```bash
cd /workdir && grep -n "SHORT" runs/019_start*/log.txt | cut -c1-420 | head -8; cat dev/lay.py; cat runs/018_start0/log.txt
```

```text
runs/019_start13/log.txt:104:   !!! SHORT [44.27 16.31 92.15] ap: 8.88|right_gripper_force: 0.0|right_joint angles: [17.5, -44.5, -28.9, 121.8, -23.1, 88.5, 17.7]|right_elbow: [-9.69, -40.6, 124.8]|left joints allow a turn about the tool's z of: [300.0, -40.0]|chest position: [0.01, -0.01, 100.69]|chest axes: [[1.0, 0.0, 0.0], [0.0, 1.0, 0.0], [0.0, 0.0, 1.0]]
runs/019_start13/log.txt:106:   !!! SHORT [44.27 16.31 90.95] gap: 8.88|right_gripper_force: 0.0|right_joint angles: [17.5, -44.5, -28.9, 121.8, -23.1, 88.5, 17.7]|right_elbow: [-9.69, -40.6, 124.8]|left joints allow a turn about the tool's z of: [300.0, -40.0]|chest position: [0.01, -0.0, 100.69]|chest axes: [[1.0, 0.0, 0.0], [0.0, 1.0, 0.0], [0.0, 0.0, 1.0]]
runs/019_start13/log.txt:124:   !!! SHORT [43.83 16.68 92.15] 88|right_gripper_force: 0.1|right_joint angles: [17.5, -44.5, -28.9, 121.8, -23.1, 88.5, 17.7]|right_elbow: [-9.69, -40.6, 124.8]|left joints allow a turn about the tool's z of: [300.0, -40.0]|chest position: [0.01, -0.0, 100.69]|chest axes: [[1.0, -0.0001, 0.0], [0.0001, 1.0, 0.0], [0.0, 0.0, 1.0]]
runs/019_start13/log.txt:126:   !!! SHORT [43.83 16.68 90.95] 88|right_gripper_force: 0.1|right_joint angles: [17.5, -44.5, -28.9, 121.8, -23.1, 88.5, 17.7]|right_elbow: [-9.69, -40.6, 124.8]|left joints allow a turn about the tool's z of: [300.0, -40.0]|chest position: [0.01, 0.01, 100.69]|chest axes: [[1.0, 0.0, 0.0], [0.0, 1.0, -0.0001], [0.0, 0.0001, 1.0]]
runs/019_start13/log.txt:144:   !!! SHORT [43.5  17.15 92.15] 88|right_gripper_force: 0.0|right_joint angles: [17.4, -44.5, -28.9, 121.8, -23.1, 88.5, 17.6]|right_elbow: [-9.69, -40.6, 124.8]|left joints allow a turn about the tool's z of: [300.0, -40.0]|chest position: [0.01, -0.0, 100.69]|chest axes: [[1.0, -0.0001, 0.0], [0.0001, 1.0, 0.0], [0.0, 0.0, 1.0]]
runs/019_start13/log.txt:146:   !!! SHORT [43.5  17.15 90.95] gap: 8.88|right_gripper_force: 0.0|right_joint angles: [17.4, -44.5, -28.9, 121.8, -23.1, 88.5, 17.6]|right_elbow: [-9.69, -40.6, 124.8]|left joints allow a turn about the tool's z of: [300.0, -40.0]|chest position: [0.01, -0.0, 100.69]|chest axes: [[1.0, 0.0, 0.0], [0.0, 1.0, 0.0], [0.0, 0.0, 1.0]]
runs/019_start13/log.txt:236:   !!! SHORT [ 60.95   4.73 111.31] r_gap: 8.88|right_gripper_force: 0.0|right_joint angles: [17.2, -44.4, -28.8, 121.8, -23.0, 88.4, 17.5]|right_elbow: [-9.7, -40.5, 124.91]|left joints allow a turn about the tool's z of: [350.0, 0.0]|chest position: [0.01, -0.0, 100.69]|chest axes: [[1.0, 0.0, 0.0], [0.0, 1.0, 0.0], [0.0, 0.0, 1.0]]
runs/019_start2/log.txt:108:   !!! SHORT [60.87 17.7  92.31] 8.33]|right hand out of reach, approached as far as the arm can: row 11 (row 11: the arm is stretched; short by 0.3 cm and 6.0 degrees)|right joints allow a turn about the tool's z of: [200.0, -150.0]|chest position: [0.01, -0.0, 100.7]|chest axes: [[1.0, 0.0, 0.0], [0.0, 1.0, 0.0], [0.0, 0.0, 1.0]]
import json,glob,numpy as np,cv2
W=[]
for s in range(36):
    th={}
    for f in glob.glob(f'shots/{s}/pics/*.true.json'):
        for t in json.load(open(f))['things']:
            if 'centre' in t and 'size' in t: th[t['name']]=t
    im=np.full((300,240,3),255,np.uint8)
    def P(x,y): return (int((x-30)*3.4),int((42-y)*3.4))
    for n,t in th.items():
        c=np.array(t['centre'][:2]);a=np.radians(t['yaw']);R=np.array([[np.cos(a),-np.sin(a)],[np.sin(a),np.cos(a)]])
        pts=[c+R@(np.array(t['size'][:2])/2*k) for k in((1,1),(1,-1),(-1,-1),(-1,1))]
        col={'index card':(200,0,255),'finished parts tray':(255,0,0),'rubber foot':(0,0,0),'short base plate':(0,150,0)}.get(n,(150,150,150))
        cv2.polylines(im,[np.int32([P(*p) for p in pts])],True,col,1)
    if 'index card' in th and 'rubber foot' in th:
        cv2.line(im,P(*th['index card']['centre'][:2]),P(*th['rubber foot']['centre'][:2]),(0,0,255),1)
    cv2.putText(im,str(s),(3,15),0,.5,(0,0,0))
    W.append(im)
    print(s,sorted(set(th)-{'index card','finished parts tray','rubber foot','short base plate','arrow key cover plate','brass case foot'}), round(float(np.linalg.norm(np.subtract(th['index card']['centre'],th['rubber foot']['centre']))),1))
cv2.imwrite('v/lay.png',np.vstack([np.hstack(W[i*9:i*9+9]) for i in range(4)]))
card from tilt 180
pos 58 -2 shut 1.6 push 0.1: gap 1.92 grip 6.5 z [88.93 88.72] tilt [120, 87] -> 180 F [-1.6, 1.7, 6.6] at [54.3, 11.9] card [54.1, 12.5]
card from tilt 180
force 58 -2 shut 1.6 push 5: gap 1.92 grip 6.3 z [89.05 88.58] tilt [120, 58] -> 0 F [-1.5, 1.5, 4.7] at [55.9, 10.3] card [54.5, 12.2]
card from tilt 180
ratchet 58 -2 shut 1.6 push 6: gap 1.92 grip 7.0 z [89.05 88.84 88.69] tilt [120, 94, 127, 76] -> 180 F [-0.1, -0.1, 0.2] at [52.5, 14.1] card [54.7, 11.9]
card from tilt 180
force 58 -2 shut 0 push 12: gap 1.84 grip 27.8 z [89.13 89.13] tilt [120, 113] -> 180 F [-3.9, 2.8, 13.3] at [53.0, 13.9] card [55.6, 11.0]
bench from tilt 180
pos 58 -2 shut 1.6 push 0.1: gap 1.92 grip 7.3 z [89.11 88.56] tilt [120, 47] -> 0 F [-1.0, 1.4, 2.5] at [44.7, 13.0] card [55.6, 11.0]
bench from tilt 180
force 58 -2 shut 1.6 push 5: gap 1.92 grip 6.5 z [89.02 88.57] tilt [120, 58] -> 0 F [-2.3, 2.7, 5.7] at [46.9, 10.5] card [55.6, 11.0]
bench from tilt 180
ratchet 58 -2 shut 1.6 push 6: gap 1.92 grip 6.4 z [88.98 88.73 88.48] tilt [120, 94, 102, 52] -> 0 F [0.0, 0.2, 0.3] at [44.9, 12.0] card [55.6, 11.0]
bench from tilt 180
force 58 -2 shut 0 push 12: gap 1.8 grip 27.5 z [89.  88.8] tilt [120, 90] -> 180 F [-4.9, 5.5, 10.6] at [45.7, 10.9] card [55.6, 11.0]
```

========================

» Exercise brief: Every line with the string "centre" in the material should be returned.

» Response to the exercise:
            if 'centre' in t and 'size' in t: th[t['name']]=t
        c=np.array(t['centre'][:2]);a=np.radians(t['yaw']);R=np.array([[np.cos(a),-np.sin(a)],[np.sin(a),np.cos(a)]])
        cv2.line(im,P(*th['index card']['centre'][:2]),P(*th['rubber foot']['centre'][:2]),(0,0,255),1)
    print(s,sorted(set(th)-{'index card','finished parts tray','rubber foot','short base plate','arrow key cover plate','brass case foot'}), round(float(np.linalg.norm(np.subtract(th['index card']['centre'],th['rubber foot']['centre']))),1))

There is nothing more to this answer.